Напротив ресторана «Fouquet» на авеню Георга V находился бар под названием «Alexanders», куда мы заходили с нашими друзьями, Жаком и Патти Фор. Она была фотографом, а он работал ведущим художником во французских журналах «Vogue» и «Adam». После обеда, или похода в кино, или и того и другого мы пропускали по паре стаканчиков в «Alexanders», а потом отправлялись в бар «Харрис» за хот-догами и пивом. Все четверо курили так, как будто считали, что завтрашний день никогда не наступит. Мы вовсю сплетничали, обсуждали творческие планы, беседовали о новых книгах, иногда написанных знакомыми авторами, и о модных коллекциях. Нам очень не хватало этих людей, когда они перебрались в Калифорнию, где Жак умер несколько лет спустя. Патти осталась со своей дочерью Зазу и теперь владеет «Галереей искусств Патрисия Фор», которая пользуется большим успехом.

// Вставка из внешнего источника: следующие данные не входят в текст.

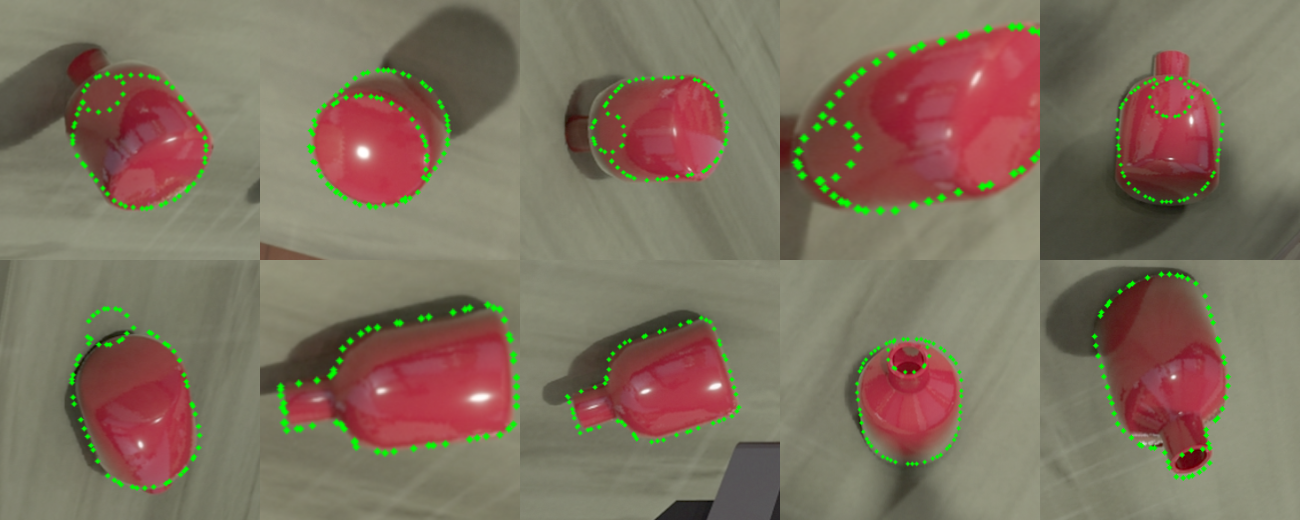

Вскоре после постройки Берлинской стены Жак попросил меня отправиться в Берлин для французского «Vogue», чтобы сделать так называемый фотороман, похожий на короткий кинофильм в фотографиях. В своем фоторомане я рассказал историю о прекрасной русской шпионке, а позировала мне Бригитта Шиллинг. Она фотографировала документы и занималась другими шпионскими вещами, но в конце концов ее арестовали два берлинских копа. В серии есть снимок Бригитты, стоящей на одной из башен с видом на другую сторону Берлинской стены.